Tuesday 20 October 2009

Dispatches: Ready For a Riot

I couldn’t help but thinking as I watched Channel Four’s Dispatches documentary last night, Ready For A Riot, that when the police spoke of there being only two ways of dealing with “public order offences” (protests) – containment or crowd dispersal – they were forgetting secret option number 3: do nothing and let the protest run its course.

I have not been to a single protest yet where the police presence has helped keep the peace; yet almost every protest that I have attended in which the police have been involved has ended in either a riot, or running violence.

The assumption made – at least in public, where the admission of plain and simple oppression of dissident opinion would be too damaging – is that protests need policing, or else they might get out of hand.

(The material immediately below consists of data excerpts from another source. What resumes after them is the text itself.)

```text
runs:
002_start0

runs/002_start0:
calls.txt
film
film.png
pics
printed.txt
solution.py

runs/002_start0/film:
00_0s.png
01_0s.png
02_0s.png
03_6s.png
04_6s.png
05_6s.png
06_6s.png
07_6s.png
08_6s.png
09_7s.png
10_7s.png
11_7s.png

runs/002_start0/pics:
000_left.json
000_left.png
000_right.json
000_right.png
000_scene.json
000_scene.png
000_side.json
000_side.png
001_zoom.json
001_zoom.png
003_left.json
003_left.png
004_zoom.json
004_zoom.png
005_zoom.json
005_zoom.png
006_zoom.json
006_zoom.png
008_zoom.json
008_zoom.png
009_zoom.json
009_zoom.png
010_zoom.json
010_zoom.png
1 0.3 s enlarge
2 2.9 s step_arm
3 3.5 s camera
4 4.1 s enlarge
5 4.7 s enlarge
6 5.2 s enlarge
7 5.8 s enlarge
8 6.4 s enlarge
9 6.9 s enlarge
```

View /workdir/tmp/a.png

How about we start making a new assumption though, one actually based on evidence: police turn peaceful protests into riots time after time after time.  Protests do not automatically need to be contained or dispersed, they need to be listened to and embraced – without any policing at all – because they are the cornerstone of any functioning democracy.

Now I would be perfectly happy for police to come in – riot vans and all – and restore law and order after an un-policed protest erupted into a genuinely threatening riot (were that ever to happen), but until the citizens of a country are trusted enough that they can voice their political opinions without fear of threat or violence from the State, then we will never truly live in a democracy.